In Cultivating the Masses, David L. Hoffmann examines the Party leadership's pursuit of these seemingly contradictory policies in order to grasp fully the character of the Stalinist regime, a regime intent on transforming the socioeconomic order and the very nature of its citizens. To analyze Soviet social policies, Hoffmann places them in an international comparative context. He explains Soviet technologies of social intervention as one particular constellation of modern state practices. These practices developed in conjunction with the ambitions of nineteenth-century European reformers to refashion society, and they subsequently prompted welfare programs, public health initiatives, and reproductive regulations in countries around the world.

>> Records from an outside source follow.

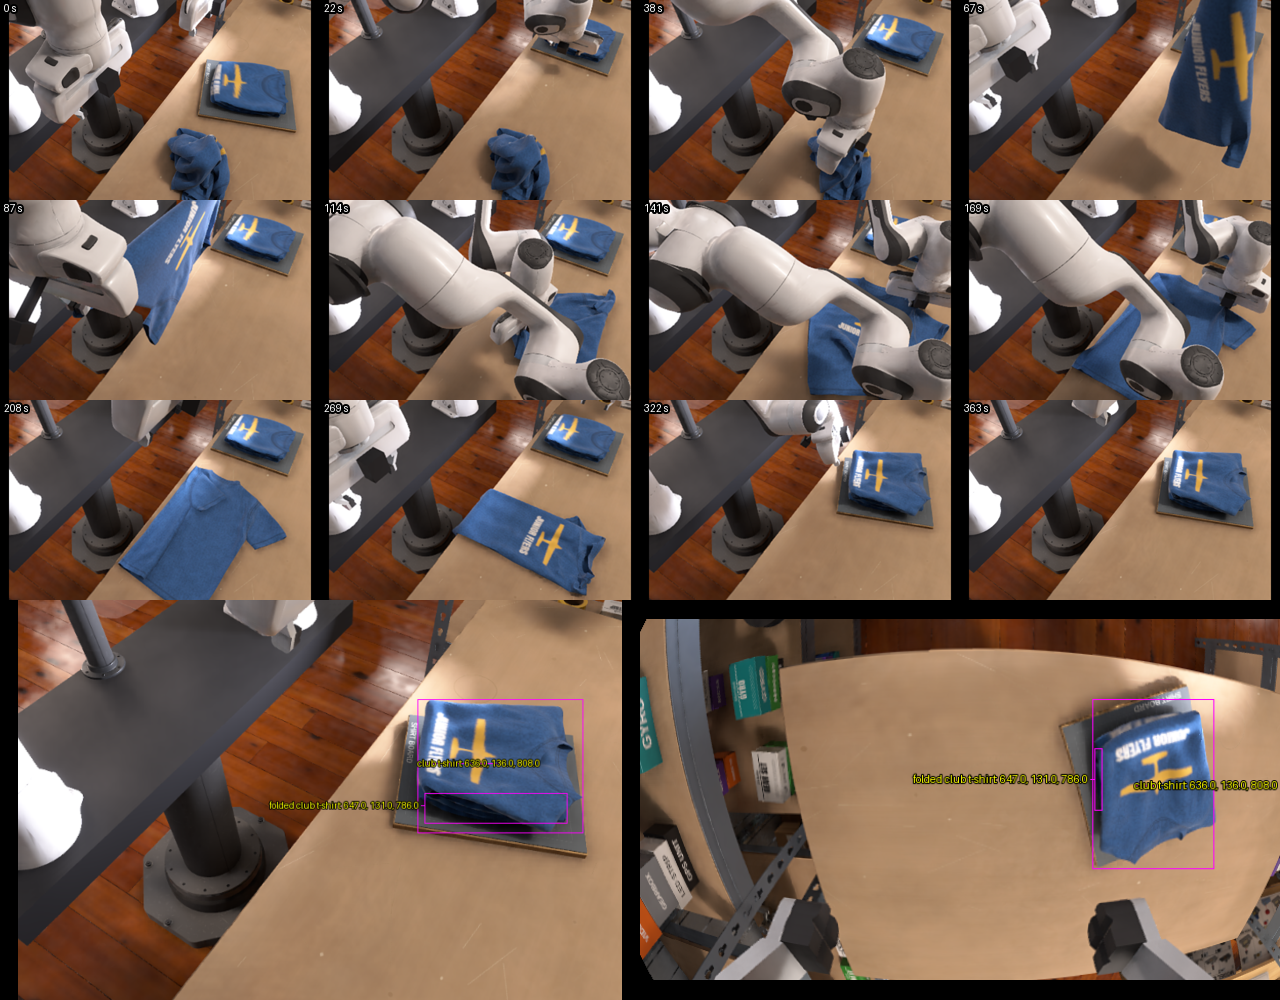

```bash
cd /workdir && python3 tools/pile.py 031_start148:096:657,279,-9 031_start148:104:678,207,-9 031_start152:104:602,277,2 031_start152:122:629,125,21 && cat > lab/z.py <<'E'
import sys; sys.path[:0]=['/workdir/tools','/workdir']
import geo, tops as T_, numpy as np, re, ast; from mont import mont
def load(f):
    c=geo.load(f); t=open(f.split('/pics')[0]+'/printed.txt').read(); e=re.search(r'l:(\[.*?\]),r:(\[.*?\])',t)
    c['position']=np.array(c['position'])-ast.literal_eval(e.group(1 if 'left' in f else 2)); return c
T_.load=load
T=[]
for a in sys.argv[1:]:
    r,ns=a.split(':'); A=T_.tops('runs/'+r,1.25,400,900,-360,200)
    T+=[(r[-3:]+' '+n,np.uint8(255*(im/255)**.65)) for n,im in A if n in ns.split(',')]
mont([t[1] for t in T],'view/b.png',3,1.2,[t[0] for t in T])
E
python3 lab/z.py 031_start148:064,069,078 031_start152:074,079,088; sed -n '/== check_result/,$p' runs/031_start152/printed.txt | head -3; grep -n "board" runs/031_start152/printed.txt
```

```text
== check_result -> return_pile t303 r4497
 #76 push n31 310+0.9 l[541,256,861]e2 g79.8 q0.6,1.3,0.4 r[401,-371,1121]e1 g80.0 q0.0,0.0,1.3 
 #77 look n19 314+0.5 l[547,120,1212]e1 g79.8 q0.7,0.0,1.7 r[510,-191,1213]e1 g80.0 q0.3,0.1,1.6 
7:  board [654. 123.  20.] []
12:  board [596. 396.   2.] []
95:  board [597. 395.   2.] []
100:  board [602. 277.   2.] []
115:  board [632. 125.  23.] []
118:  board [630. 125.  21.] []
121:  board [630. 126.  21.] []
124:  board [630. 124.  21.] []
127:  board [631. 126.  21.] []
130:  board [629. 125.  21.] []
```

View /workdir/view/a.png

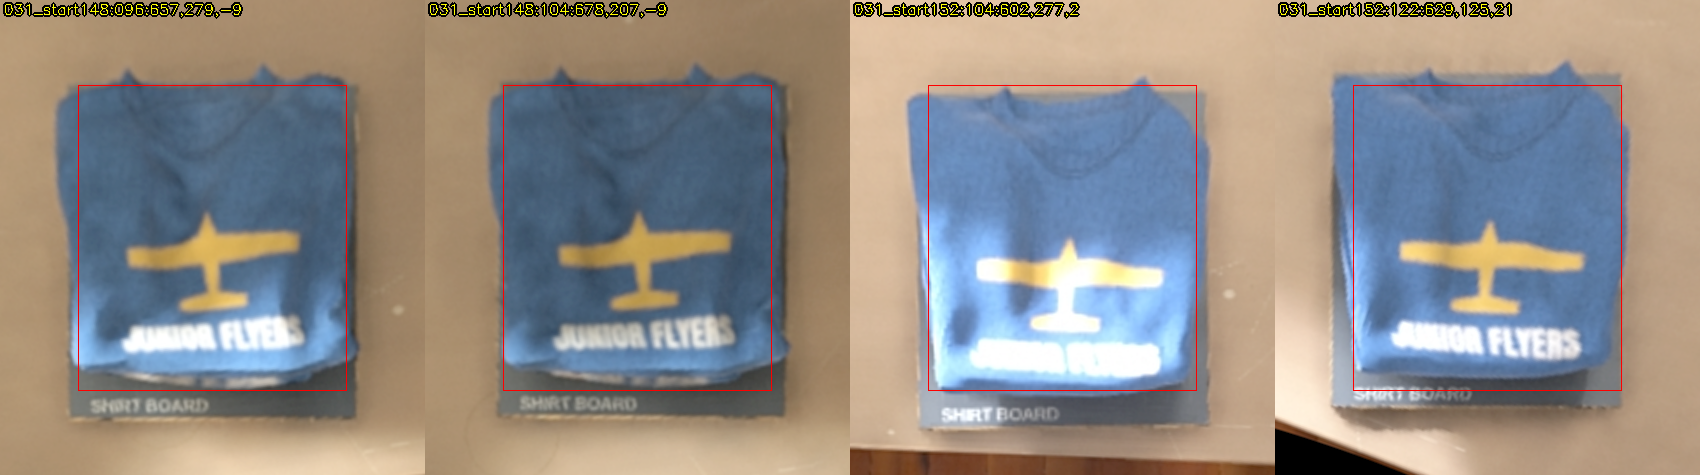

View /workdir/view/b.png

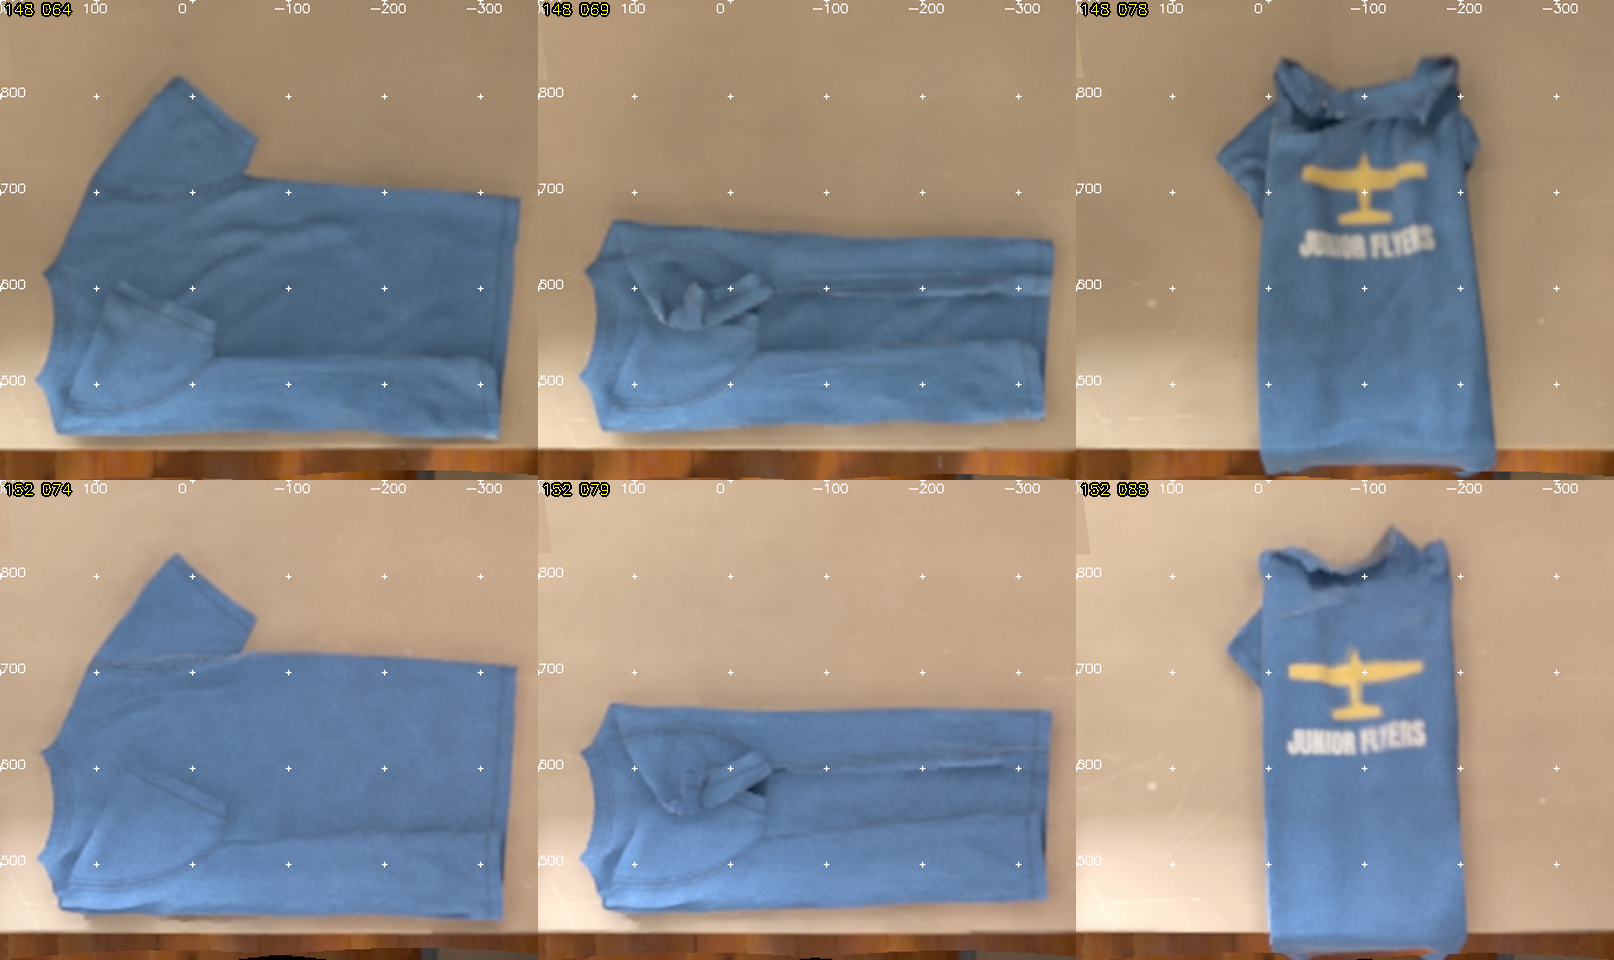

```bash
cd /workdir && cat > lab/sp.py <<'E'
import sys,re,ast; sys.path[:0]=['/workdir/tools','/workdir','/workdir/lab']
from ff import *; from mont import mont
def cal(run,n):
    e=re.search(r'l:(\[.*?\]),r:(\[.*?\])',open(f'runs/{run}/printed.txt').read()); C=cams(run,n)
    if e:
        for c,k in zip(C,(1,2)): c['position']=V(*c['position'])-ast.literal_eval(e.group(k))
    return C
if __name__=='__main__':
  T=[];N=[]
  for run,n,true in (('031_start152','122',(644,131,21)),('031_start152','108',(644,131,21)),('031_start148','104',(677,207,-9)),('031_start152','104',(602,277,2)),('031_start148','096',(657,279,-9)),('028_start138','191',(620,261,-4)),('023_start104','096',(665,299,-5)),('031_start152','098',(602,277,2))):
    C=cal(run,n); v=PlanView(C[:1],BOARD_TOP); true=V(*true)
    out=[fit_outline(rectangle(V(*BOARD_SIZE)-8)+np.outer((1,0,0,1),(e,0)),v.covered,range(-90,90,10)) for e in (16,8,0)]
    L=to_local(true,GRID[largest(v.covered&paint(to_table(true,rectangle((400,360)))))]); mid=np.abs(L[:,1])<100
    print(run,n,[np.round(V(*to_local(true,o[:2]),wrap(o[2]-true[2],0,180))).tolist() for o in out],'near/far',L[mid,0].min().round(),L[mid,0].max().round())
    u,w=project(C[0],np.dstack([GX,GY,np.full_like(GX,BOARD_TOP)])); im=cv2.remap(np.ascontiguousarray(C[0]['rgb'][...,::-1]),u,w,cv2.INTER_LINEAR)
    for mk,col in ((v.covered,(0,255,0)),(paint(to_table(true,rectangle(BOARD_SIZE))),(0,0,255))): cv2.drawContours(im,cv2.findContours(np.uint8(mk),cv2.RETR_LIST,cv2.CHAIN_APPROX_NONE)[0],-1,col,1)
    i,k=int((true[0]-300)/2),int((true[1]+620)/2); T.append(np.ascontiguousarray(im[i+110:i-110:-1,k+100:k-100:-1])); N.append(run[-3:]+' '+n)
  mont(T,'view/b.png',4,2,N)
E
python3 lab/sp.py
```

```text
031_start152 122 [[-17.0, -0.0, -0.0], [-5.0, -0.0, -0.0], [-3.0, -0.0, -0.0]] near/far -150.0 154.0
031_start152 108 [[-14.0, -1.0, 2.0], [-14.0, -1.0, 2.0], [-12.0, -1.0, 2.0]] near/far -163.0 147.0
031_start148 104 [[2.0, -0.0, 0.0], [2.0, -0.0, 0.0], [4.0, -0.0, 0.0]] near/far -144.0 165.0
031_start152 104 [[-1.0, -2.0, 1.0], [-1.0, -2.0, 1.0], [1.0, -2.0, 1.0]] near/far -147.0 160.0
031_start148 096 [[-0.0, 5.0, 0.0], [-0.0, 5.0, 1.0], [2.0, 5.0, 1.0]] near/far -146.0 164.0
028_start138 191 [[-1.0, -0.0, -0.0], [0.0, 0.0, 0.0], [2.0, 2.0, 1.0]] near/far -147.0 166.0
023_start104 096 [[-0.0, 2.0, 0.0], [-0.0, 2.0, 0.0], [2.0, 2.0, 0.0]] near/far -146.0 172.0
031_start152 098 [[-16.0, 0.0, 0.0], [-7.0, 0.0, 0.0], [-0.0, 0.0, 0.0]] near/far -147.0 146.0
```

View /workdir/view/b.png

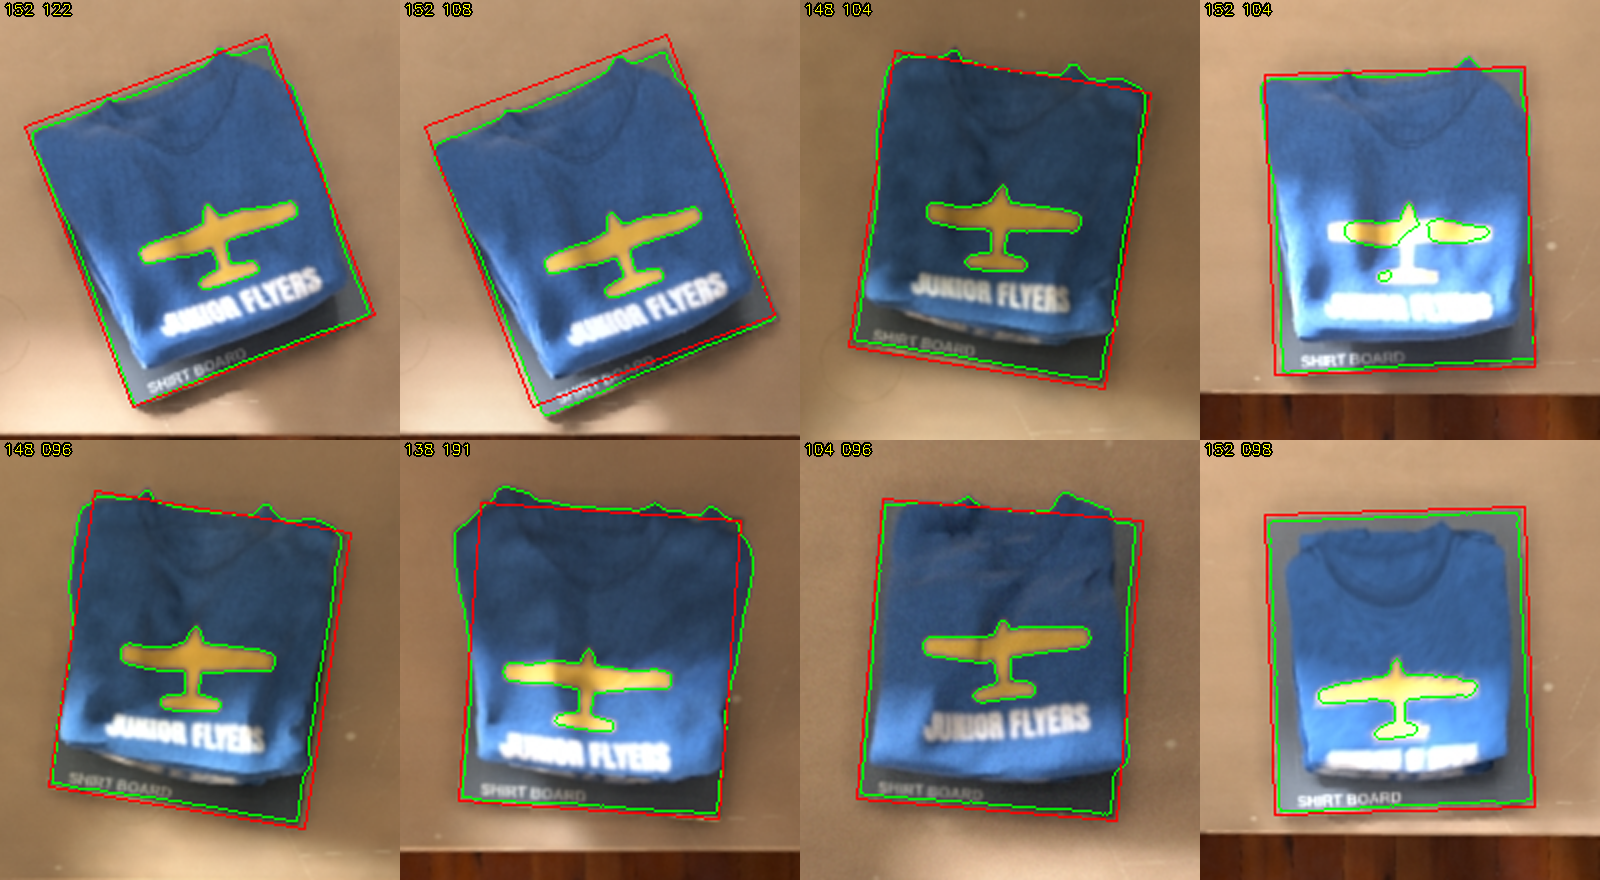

The mobilizational demands of World War I impelled political leaders to expand even further their efforts at population management, via economic controls, surveillance, propaganda, and state violence. Born at this moment of total war, the Soviet system institutionalized these wartime methods as permanent features of governance. Party leaders, whose dictatorship included no checks on state power, in turn attached interventionist practices to their ideological goal of building socialism.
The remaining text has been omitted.